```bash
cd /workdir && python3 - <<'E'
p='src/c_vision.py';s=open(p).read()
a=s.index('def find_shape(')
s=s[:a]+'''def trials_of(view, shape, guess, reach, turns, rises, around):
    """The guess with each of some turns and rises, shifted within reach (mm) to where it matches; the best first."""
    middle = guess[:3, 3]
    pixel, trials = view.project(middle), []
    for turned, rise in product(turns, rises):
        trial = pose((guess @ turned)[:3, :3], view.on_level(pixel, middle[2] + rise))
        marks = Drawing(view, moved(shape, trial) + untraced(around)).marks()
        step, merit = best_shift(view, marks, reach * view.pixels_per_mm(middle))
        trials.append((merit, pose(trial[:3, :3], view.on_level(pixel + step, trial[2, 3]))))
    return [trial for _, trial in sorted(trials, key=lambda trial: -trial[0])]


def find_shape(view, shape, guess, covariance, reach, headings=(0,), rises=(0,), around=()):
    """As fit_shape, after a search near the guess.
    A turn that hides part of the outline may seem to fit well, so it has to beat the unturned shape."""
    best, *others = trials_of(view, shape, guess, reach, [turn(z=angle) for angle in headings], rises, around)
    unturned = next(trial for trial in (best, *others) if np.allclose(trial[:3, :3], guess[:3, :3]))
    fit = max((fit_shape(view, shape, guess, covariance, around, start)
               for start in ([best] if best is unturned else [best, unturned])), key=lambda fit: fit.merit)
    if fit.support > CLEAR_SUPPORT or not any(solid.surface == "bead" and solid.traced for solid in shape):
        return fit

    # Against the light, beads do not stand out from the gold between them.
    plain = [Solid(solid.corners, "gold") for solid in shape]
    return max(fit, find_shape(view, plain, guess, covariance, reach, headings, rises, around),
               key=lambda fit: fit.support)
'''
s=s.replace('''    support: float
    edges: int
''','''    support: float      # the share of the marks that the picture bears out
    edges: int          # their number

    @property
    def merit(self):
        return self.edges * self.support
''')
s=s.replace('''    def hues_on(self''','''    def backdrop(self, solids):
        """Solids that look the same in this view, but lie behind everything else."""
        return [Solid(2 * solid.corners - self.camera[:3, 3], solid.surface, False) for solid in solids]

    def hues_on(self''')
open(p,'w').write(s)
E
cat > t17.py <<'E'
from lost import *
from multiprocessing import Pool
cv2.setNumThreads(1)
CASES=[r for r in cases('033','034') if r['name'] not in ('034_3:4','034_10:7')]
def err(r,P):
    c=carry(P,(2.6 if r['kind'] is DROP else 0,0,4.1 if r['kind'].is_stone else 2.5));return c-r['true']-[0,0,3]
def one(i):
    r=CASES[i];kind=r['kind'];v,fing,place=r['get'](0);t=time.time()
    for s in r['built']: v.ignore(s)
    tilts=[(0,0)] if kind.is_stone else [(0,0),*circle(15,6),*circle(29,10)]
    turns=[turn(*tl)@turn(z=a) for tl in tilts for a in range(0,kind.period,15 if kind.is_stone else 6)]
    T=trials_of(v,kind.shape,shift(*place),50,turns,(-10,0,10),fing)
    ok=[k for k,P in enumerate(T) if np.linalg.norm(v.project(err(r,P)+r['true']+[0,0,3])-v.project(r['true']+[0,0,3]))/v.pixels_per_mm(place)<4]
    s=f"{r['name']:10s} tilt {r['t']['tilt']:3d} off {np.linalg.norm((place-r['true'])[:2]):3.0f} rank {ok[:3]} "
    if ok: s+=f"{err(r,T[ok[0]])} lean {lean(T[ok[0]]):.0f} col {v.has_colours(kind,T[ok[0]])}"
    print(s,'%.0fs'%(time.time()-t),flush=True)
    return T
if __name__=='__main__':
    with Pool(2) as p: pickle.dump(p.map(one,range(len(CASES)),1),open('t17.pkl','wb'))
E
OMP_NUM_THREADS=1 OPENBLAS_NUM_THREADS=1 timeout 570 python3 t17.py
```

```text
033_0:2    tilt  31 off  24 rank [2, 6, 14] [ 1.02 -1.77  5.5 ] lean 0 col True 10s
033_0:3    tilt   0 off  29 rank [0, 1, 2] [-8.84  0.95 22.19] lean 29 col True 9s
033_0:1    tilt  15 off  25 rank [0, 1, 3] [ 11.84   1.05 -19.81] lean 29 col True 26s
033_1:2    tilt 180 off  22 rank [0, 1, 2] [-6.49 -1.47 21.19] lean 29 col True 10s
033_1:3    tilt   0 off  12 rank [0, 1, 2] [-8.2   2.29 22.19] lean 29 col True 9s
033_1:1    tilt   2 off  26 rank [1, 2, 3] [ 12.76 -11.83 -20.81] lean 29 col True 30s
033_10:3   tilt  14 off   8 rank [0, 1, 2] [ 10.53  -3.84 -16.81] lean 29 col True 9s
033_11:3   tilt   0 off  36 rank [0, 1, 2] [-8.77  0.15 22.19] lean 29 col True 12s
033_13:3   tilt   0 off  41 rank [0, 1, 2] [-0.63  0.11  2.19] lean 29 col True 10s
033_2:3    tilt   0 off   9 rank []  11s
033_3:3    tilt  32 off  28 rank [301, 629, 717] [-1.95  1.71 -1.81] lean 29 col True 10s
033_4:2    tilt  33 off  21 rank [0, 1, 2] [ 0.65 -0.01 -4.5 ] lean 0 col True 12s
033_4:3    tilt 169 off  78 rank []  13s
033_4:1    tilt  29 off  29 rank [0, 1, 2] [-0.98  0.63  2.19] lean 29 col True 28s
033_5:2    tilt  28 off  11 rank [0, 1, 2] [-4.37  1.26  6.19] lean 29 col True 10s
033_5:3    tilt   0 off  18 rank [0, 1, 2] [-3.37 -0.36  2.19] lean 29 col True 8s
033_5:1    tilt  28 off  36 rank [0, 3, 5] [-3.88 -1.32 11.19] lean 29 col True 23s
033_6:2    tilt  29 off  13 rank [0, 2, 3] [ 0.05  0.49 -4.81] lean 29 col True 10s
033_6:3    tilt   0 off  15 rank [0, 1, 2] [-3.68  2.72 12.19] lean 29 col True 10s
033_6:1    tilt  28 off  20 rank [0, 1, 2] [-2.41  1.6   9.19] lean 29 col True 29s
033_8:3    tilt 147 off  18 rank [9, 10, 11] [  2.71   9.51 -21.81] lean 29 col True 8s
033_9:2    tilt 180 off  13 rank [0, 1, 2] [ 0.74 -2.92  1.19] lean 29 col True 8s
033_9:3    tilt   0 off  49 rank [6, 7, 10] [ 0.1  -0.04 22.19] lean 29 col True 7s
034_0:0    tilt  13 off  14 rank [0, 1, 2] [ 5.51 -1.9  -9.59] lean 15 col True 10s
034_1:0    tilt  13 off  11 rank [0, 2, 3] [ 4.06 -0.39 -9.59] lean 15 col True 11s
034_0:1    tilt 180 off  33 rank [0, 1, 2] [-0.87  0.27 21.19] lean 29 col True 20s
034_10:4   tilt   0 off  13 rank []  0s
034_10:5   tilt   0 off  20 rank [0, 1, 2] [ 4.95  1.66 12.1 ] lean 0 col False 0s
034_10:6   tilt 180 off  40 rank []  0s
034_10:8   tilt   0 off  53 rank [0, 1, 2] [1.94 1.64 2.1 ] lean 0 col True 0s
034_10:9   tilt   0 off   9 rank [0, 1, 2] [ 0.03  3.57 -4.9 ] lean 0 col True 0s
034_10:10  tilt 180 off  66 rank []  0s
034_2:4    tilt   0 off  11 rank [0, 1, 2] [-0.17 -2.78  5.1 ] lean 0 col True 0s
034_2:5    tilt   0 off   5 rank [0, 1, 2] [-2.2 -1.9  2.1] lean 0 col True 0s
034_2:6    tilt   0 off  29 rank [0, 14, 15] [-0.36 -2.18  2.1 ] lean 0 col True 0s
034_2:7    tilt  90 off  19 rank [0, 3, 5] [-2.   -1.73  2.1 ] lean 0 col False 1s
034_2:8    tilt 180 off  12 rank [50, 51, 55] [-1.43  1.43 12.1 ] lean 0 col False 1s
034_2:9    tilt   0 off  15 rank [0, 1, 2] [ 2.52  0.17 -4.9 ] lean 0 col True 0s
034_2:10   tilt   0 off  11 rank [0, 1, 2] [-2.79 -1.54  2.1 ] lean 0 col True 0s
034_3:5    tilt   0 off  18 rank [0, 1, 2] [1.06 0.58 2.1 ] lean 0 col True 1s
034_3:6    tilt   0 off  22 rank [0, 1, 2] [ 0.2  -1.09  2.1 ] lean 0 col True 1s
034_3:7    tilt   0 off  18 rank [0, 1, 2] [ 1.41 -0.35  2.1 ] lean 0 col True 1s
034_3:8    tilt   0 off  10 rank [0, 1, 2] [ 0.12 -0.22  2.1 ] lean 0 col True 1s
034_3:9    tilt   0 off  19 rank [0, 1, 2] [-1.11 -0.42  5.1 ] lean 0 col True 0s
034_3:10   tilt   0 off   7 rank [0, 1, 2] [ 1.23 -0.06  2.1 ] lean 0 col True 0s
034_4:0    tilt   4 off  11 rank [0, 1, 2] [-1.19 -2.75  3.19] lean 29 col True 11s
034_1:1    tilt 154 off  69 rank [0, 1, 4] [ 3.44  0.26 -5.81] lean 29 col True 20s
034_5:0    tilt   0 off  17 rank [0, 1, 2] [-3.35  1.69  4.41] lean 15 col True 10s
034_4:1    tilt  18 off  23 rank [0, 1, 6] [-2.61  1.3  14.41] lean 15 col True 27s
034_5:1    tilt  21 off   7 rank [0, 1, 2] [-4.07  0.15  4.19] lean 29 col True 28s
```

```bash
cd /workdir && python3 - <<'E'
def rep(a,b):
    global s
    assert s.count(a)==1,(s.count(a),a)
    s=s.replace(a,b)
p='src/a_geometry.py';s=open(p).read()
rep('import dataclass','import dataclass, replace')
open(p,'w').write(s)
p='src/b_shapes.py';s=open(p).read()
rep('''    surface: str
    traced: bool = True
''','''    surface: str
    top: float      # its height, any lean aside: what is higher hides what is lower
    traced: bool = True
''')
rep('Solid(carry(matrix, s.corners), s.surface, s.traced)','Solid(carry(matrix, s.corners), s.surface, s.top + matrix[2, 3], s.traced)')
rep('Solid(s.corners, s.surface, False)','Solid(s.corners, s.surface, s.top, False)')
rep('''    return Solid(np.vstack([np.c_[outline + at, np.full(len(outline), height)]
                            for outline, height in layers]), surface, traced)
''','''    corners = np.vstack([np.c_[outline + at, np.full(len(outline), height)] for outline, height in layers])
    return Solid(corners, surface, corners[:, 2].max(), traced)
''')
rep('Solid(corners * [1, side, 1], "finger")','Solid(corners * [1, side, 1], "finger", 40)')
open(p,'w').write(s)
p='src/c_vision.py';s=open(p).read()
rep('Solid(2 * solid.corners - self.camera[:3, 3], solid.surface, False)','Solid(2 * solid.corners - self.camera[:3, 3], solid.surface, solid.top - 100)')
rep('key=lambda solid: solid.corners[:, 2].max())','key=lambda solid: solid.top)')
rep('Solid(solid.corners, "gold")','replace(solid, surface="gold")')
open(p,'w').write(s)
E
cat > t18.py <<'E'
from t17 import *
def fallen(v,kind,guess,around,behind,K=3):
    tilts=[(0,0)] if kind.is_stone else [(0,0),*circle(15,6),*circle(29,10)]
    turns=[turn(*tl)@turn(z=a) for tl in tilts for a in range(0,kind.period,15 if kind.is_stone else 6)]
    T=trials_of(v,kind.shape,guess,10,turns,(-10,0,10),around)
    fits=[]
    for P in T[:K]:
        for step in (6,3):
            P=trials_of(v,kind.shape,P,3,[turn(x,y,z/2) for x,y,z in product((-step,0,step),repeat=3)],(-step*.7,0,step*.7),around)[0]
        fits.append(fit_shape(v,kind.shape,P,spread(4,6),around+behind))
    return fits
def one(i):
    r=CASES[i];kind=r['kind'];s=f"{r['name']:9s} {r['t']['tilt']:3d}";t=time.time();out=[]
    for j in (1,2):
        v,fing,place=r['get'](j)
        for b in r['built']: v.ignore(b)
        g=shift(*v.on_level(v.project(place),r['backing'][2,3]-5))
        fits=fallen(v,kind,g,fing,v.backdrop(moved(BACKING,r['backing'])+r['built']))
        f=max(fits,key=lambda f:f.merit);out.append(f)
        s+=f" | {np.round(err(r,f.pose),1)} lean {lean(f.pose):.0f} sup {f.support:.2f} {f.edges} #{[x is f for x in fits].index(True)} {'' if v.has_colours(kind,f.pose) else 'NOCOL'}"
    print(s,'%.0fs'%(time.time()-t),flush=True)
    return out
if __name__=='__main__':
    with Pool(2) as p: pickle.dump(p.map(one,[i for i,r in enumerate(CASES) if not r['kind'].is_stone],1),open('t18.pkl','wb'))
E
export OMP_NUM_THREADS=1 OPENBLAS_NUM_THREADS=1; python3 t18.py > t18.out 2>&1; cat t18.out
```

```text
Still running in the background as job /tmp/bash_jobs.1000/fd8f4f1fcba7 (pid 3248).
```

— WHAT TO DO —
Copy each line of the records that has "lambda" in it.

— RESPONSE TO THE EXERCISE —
    return [trial for _, trial in sorted(trials, key=lambda trial: -trial[0])]
               for start in ([best] if best is unturned else [best, unturned])), key=lambda fit: fit.merit)
               key=lambda fit: fit.support)
rep('key=lambda solid: solid.corners[:, 2].max())','key=lambda solid: solid.top)')
        f=max(fits,key=lambda f:f.merit);out.append(f)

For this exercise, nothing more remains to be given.